I need to write more. Truly. There is so much going on, and I'm constantly thinking "I should write about this, or I'll forget it" and then it just never happens. So there's one thing I want to do different this year, blog again! I really sputtered into silence the last half of this year. It has been overwhelming, but these days I'm getting a little more time on my hands. And I don't want Dori to go entirely undocumented. :)
But for now I won't bug you too much with baby woes, suffice it to say that things go as well as can be expected with a 2.5 month old and a 2.5 year old. He's really pretty darn good with sleeping now, nursing is going swimmingly in spite of an ever-tightening tongue tie in need of clipping. (And there's a whole huge hassle in between the lines of that that I don't feel like rehashing)
Marriage has been rockier than ever, but we're working on it. Bullheadedness and "I have it HARDER!" has abounded and rebounded and just been fucking everywhere. We've been butting heads on the same issue for weeks, but I think tonight we finally made some progress, or at least found our next course of action. If you can't get in through the door, try the window, and if that's locked too try another window, kind of thing.
So what, you ask, may have helped still this marital squabble? Hopefully, some time to myself. Anthony has WoW, and I just don't jive that way these days. I can't take 3+ solid hours 3 days a week, and certainly not when he's doing the same thing at the same time! Which is fine with me. I'd really prefer something more productive and less Nand. Holy mother of god, less woman-hating mother effing NAND. He fears me, and for good reason. If I could kill him with MIND BULLETS he would be a bloody splatter.
Anyhow, I want to run. (Just had another epiphany, I want to HIKE. This is even better, although will not occur as frequently. I have been dying to camp and get outdoors, but at least, this I could do. YES.) But yes, I want to get back in shape. I meant to after Ray, and it didn't happen. Now I'm chasing two and I feel it, and holy crap guys, I'm 23. I should not be grunting and heaving and clutching furniture to pull my ass off the floor, especially when I just dropped 30 lbs in the last two months. (The first 20 disappeared in the first two weeks. Holy metabolism, batman) I'd like to do the occasional 5k or join some of my family at a half marathon. Maybe next year (2011) on that last.
I also am really enjoying my sewing machine, but finding time with both boys asleep is REALLY difficult. Like many babies this age, Dori is often awake until 10 or 11pm or later, and once he's finally down that means I need to sleep also. So we're going to move the sewing desk up to his (as yet unused) room. A few days a week, when Anthony gets home from work, I will either go for a run or spend an hour sewing, uninterrupted and away from small children. He gets his WoW time, which helps him relax and unwind and is something fun for him. And I get some fun stuff too. (Our previous arrangement was that on raid nights he would make dinner and do some other helpful things like dishes or straightening the living room. This started chafing though, I'm not keeping a damn chore chart here people. There are no WoW stars to earn. I refuse to ever tell him that he cannot play, because that is not my place. We are equals, I am not his fucking mother. I don't want to have authority over him, and I know he doesn't want to come home to more marching orders. Further, if he helps I want him to help because he actually wants to help ME or is just plain taking initiative to get shit done. Either is cool with me.)

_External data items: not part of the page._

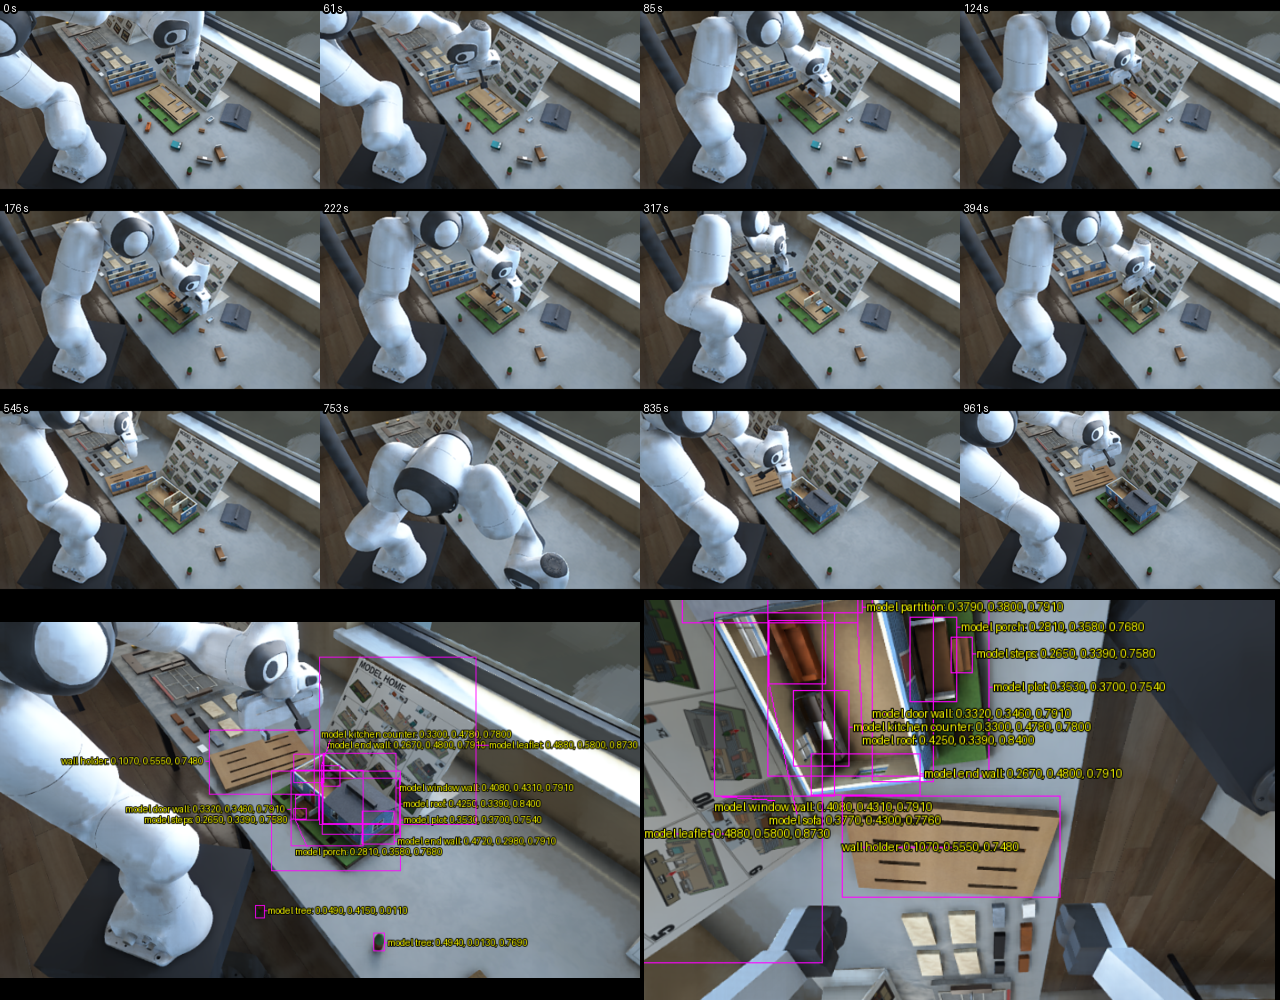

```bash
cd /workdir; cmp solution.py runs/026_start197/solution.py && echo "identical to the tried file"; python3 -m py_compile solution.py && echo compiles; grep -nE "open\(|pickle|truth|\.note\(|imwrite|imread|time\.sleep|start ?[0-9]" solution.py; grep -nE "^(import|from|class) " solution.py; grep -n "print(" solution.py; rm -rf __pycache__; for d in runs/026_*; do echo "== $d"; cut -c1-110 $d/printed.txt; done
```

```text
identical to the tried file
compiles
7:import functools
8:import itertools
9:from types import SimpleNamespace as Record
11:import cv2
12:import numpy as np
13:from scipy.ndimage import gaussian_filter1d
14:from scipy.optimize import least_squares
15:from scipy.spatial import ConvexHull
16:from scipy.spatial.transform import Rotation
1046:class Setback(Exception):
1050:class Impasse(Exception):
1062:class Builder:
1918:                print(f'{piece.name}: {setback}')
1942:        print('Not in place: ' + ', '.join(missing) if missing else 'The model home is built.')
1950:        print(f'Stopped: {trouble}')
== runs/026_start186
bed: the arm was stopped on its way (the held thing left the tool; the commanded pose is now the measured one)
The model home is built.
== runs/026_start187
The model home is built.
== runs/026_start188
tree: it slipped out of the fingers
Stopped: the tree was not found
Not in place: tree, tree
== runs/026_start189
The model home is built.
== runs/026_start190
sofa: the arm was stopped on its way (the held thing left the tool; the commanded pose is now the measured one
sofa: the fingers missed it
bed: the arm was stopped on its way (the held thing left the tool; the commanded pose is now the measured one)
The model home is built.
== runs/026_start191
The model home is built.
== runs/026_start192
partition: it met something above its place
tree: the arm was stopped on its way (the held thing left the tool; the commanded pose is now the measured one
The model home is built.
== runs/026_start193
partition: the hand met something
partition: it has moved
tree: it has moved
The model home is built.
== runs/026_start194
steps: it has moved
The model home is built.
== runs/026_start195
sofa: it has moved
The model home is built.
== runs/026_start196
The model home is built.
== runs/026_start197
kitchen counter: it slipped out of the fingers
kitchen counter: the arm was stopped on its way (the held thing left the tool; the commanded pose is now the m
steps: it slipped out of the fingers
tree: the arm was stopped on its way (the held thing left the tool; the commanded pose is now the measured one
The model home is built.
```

It was a long tense night before we discussed this, and the solution (at least the start of it) didn't hit me till I was nursing Dori to sleep. While I still would like him to occasionally decide to skip a raid night because we have other craziness going on, I think alot of my issue was jealousy. "What entitles him to this activity irrevocably when I get diddly?" So there. Now I get something too.
We also talked about other stuff, but I prefer not to spread that around the internet so much. Time will tell how it may or may not improve.
Leaving tomorrow for Sacramento to see brother in law and his wife and kiddles. Bio-Dad-in-law will be there too, which is AWESOME. :) It'll be the first time he's with both his boys since they were kids, and the first time he'll have all his grandkids there too! Plus he's just plain fun to be around. I like spending enjoyable time with good family. Will be a much needed escape for us I think.
Well I think that's it for tonight. I'm done with survival mode. It's fine for a short period of time, but I need to LIVE. I've been harping on Anthony for choosing WoW while life passes us by, but I've been doing no better.
I really didn't mean to be all resolutiony tonight lol but I guess it just happens sometimes.